A study published December 6, 2013 found that decreased diversity of the gut microbiome and the presence of certain types of bacteria were associated with colorectal cancer in humans: Decreased Diversity of Bacteria Microbiome in Gut Associated Colorectal Cancer

From the November 5, 2013 Science Daily: Microbes in the Gut Help Determine Risk of Tumors

Transferring the gut microbes from a mouse with colon tumors to germ-free mice makes those mice prone to getting tumors as well, according to the results of a study published in mBio®, the online open-access journal of the American Society for Microbiology. The work has implications for human health because it indicates the risk of colorectal cancer may well have a microbial component.

Scientists have known for years that inflammation plays a role in the development of colorectal cancer, but this new information indicates that interactions between inflammation and subsequent changes in the gut microbiota create the conditions that result in colon tumors.

Known risk factors for developing colorectal cancer include consuming a diet rich in red meat, alcohol consumption, and chronic inflammation in the gastrointestinal tract (patients with inflammatory bowel diseases, such as ulcerative colitis, are at a greater risk of developing colorectal cancer, for instance).

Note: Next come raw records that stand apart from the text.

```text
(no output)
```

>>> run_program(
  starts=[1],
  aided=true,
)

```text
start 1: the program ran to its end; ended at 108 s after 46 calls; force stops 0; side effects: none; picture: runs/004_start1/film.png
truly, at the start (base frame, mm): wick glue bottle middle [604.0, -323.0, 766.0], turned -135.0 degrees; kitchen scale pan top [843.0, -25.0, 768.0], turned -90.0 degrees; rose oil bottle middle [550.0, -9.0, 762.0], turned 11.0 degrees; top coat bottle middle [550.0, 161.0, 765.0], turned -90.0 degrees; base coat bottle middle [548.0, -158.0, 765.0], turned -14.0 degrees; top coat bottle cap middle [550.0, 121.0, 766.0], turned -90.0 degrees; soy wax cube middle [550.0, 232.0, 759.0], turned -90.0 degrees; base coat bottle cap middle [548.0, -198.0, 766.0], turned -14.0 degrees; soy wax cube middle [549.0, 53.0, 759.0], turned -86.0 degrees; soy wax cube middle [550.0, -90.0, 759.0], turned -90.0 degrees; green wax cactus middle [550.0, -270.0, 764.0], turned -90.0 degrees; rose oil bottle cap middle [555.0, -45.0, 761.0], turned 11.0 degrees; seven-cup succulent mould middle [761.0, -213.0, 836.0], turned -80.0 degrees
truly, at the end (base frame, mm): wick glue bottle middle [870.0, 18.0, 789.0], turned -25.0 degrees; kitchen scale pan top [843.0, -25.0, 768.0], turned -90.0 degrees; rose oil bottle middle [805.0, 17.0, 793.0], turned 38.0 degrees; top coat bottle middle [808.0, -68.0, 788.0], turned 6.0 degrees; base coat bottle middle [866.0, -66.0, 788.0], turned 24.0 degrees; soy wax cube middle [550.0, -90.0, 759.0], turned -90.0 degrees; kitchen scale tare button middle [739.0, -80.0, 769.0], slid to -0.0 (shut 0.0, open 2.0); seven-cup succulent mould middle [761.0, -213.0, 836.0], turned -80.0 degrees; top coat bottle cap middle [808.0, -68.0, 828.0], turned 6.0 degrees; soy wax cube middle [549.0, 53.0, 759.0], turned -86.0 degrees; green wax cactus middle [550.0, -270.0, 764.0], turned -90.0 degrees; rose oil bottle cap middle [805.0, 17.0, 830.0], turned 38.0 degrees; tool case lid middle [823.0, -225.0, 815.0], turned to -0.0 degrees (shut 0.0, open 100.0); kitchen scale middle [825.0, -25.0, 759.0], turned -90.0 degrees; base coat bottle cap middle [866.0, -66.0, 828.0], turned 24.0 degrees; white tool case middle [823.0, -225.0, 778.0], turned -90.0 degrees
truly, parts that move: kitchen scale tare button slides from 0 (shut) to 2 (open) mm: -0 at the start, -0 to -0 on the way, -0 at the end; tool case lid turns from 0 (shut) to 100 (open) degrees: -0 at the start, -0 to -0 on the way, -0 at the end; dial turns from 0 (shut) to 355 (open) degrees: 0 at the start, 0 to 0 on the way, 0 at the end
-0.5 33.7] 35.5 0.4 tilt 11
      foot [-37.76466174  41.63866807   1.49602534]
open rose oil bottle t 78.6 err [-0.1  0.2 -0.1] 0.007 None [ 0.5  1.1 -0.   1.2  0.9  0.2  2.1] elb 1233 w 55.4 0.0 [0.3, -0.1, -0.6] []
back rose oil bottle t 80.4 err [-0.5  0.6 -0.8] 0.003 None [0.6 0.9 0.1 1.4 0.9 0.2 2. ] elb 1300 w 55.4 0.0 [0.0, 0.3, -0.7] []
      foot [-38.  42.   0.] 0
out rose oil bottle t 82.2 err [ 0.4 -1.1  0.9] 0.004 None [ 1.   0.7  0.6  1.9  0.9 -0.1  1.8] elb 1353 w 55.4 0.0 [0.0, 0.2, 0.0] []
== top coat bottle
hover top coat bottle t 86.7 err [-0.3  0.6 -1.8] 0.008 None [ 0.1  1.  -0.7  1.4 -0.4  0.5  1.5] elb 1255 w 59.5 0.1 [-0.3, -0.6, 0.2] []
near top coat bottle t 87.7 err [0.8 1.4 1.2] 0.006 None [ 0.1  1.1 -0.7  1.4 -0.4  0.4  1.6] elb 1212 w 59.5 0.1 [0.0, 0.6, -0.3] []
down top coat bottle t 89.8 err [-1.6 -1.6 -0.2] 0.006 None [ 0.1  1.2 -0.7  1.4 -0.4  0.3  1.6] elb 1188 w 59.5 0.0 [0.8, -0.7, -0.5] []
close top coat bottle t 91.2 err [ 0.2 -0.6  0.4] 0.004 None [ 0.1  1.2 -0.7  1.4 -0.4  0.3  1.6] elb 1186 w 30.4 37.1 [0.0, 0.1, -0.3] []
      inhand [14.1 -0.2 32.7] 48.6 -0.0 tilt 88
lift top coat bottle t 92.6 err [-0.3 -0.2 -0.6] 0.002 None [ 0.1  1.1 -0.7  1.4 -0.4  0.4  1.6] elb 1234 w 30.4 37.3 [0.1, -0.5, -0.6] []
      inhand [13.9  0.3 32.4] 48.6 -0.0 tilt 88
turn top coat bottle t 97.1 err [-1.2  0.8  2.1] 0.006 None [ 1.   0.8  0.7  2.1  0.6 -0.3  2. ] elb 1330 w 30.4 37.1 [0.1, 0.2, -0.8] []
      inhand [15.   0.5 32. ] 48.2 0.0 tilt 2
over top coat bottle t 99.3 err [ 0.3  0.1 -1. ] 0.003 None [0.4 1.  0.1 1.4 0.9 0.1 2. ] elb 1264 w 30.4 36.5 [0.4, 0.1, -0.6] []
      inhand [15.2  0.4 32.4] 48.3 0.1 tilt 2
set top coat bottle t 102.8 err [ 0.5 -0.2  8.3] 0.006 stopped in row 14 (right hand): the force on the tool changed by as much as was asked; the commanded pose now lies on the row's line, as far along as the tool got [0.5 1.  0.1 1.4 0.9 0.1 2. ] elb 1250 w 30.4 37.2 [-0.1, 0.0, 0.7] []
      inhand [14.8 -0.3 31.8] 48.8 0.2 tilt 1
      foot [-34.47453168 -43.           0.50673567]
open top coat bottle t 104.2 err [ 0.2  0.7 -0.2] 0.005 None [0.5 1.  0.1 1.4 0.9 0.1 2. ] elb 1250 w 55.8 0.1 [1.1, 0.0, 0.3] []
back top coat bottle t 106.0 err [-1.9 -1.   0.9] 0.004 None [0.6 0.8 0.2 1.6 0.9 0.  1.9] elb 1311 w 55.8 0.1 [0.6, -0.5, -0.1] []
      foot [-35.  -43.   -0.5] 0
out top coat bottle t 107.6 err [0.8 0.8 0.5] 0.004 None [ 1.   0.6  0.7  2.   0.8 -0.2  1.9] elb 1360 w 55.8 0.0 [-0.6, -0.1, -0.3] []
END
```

The results were stark: mice given the microbiota of the tumor-bearing mice had more than two times as many colon tumors as the mice given a healthy microbiota. What's more, normal mice that were given antibiotics before and after inoculation had significantly fewer tumors than the mice that got no antibiotics, and tumors that were present in these antibiotic-treated mice were significantly smaller than tumors in untreated mice. This suggests that specific populations of microorganisms were essential for the formation of tumors...

Looking at the microorganisms, they found that tumor-bearing mice harbored greater numbers of bacteria within the Bacteroides, Odoribacter, and Akkermansia genera, and decreased numbers of bacteria affiliated with members of the Prevotellaceae and Porphyromonadaceae families. Three weeks after they were inoculated with the communities from the tumor-bearing mice, the germ-free mice had a gut microbiome that was very similar to the tumor-bearing mice, and they had a greater abundance of the same bacterial groups associated with tumor-formation.